Auch im zweiten Jahr nach dem Ausbruch des Corona-Virus heißt es für die Feuerwehren weiterhin vorsichtig mit dem Infektionsgeschehen umzugehen. Die Aufrechterhaltung der Einsatzbereitschaft während der unterschiedlichen Phasen der Pandemie hat oberste Priorität. Die damit einhergehenden permanenten Veränderungen im Einsatzablauf, im Dienstbetrieb, bei Lehrgängen auf Kreis-, Landes- und Ortsebene fordern eine hohe Flexibilität von jedem/jeder einzelnen Einsatzkraft und deren Familien. Wir haben dies bis heute sehr gut organisiert bekommen und sind bis dato immer uneingeschränkt einsatzbereit für die Bevölkerung unserer Stadt geblieben. Das dies alles keine Selbstverständlichkeit ist wollte der Vorstand noch einmal hervorheben und sich mit einem Geschenk für Leib und Wohl bedanken.
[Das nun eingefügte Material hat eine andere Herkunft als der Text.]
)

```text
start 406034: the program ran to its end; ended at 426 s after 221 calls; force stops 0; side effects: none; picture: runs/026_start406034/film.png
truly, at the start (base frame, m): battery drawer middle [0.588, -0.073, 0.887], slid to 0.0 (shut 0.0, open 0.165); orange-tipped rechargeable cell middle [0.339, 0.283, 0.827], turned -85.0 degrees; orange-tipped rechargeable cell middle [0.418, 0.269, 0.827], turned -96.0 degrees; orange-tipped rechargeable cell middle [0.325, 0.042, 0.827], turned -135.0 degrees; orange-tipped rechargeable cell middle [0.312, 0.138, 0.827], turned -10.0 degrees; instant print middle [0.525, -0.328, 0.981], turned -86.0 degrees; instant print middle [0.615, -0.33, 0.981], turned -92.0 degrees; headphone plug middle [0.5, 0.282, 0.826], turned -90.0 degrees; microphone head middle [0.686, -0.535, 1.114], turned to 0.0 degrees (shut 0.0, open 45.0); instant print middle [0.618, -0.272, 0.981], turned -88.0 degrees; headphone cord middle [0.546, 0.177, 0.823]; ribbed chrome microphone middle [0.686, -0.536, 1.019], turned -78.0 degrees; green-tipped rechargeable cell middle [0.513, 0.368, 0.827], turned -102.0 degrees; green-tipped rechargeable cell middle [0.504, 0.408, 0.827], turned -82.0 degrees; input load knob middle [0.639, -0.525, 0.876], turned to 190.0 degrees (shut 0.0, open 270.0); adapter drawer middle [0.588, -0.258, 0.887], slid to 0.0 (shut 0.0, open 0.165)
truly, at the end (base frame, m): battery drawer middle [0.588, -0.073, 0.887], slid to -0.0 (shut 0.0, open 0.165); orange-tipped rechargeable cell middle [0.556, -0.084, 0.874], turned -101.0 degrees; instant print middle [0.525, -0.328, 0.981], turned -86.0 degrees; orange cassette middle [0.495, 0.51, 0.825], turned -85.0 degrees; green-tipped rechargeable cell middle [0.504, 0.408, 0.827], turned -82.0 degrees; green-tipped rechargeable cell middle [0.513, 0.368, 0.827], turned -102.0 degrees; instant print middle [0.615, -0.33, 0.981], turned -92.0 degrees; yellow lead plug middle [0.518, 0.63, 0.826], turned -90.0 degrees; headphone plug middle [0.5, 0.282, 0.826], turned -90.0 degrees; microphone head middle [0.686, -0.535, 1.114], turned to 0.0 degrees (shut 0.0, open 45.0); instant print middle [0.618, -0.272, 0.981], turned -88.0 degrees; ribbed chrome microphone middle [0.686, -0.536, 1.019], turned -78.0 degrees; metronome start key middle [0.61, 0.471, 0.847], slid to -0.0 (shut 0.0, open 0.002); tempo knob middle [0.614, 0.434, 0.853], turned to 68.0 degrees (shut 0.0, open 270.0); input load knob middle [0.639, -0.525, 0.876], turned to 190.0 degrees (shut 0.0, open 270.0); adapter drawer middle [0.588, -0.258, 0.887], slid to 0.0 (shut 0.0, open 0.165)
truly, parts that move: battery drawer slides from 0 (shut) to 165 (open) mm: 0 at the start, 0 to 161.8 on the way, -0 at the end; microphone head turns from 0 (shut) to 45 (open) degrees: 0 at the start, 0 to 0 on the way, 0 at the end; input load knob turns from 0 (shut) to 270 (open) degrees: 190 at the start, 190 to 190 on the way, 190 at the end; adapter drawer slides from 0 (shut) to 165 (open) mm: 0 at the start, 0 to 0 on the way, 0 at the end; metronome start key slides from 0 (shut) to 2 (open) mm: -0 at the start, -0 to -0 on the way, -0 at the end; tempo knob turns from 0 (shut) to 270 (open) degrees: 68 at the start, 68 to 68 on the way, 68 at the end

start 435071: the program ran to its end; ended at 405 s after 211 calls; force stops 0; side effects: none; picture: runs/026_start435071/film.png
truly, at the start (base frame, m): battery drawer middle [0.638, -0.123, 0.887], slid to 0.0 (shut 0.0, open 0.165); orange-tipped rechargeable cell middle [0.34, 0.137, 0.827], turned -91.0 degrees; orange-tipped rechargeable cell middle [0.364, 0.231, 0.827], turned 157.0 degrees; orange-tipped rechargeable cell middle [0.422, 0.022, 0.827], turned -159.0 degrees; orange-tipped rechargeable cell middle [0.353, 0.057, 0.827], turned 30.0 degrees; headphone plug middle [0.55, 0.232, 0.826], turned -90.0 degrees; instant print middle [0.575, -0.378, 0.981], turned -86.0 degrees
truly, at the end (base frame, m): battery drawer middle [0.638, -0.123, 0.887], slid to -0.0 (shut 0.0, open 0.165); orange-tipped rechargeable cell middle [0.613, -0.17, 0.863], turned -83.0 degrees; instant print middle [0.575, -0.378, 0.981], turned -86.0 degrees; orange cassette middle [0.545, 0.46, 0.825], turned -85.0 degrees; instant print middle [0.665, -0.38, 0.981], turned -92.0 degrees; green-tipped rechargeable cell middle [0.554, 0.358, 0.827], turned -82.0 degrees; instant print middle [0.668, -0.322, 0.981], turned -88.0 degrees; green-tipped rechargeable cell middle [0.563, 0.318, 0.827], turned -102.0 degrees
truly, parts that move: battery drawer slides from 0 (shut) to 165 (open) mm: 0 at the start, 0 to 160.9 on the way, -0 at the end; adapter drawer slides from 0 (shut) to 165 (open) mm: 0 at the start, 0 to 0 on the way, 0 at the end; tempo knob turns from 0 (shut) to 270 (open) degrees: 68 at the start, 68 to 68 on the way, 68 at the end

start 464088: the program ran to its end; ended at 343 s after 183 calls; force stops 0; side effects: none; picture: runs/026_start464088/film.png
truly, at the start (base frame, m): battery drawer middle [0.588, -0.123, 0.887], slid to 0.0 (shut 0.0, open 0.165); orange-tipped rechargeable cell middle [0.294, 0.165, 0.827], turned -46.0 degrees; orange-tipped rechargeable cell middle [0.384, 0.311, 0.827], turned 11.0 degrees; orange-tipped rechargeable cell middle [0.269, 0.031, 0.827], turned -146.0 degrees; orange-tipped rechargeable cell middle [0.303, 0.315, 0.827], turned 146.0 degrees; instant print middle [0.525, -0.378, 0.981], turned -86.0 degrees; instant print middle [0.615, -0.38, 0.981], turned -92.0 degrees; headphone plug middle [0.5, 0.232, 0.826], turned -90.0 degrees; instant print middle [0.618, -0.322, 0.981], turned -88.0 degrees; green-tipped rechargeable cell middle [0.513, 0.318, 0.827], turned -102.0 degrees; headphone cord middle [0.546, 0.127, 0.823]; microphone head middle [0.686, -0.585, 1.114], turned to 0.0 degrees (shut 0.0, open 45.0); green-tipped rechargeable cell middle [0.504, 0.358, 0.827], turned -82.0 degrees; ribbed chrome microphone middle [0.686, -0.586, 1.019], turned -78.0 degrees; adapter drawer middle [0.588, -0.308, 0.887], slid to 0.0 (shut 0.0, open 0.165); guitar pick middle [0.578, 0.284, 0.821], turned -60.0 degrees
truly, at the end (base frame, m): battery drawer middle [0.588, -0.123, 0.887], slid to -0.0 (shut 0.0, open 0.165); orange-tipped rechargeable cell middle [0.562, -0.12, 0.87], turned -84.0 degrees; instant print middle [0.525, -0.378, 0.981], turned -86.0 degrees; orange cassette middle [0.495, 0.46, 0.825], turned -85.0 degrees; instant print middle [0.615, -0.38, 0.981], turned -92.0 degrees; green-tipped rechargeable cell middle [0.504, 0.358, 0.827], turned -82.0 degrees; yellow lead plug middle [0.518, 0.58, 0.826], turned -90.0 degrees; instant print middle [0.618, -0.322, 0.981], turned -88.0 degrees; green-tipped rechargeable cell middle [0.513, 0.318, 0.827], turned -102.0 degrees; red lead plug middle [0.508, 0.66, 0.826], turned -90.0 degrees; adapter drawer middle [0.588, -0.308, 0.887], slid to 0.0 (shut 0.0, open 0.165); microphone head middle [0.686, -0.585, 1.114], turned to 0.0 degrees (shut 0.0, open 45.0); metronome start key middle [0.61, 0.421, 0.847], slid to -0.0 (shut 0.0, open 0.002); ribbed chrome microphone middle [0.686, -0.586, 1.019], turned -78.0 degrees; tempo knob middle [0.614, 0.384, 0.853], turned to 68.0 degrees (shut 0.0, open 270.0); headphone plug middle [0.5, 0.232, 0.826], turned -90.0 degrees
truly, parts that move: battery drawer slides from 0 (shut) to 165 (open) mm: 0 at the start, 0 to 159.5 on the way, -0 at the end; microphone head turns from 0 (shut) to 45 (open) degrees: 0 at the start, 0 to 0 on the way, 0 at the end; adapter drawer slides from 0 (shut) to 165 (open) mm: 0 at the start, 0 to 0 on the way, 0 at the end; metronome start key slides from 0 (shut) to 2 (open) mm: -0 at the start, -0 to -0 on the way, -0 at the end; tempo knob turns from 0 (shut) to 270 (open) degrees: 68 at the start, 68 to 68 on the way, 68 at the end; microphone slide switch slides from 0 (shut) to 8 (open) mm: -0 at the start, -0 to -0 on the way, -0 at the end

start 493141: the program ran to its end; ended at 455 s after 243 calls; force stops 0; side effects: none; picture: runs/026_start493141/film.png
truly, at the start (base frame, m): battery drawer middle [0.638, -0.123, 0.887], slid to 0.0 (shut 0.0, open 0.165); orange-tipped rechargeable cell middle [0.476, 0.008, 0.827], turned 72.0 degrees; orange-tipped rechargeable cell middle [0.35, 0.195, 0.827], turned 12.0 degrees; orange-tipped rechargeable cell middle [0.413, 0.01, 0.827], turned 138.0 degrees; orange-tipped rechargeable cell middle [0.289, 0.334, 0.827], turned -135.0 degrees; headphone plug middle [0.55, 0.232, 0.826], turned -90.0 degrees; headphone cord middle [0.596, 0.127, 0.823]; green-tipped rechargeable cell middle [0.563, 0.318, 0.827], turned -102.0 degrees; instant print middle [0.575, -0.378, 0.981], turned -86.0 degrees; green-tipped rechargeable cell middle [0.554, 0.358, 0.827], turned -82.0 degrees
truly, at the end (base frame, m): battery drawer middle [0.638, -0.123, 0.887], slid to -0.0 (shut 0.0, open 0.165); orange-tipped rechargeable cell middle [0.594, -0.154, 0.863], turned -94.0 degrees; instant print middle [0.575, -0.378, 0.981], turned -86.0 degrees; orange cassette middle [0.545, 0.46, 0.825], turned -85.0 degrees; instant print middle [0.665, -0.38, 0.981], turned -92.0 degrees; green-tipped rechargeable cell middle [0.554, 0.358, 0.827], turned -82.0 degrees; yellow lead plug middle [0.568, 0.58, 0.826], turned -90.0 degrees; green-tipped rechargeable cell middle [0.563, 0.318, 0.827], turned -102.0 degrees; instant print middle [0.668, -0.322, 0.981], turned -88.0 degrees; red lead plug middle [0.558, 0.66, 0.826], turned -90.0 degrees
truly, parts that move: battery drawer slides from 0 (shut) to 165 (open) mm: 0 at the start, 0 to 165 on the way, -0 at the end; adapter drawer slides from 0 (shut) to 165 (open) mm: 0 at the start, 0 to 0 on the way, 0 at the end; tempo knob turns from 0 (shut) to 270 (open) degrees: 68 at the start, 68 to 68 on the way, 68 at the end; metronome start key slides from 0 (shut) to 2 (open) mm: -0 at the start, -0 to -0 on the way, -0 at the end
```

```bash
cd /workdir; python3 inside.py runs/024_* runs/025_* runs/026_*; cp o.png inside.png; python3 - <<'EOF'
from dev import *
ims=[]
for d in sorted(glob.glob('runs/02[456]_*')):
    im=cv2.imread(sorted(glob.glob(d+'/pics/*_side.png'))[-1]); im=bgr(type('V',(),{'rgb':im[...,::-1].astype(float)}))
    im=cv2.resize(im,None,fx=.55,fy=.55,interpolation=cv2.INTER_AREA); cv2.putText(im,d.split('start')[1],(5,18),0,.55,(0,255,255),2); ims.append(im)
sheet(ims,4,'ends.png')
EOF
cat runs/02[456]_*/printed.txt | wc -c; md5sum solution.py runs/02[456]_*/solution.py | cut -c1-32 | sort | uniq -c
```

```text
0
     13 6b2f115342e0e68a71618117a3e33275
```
Warme Mütze und ein kulinarischer Gruß für alle Mitglieder der Feuerwehr Pinneberg

Nicht nur für den häufigen Verzicht auf Nachtruhe oder die Umorganisation des Tagesablauf in den Familien weil der Funkmelder mal wider zur Eile rief und einen Strich durch den Tagesplan machte. Nein, auch auf Dienst, Ausbildung und Vorstandsitzungen hatte das Virus Einfluss. Die Abstimmungen im Vorstand wurden immer häufiger vorgenommen um die Vorgaben der Regierungen und der Stadt in die internen Vorgehensweisen umzusetzen.

Auch in diesem Jahr werden wir wohl wieder über 400 Mal ausrücken, um den Bürgern zu helfen, die in einer für sie persönlich ausweglosen Situation stecken. Aber das Jahr war trotzdem nicht ganz ereignislos für unsere Wehr. Unter Beachtung der jeweils gültigen Hygienekonzepte konnten wir einige Aktionen und Fortbildungen durchführen. Auch hierfür gilt der Dank, für jede Kleinigkeit, jede Minute entbehrter Zeit oder Unterstützung im gesamten weitestgehend abgelaufenen Jahr 2021.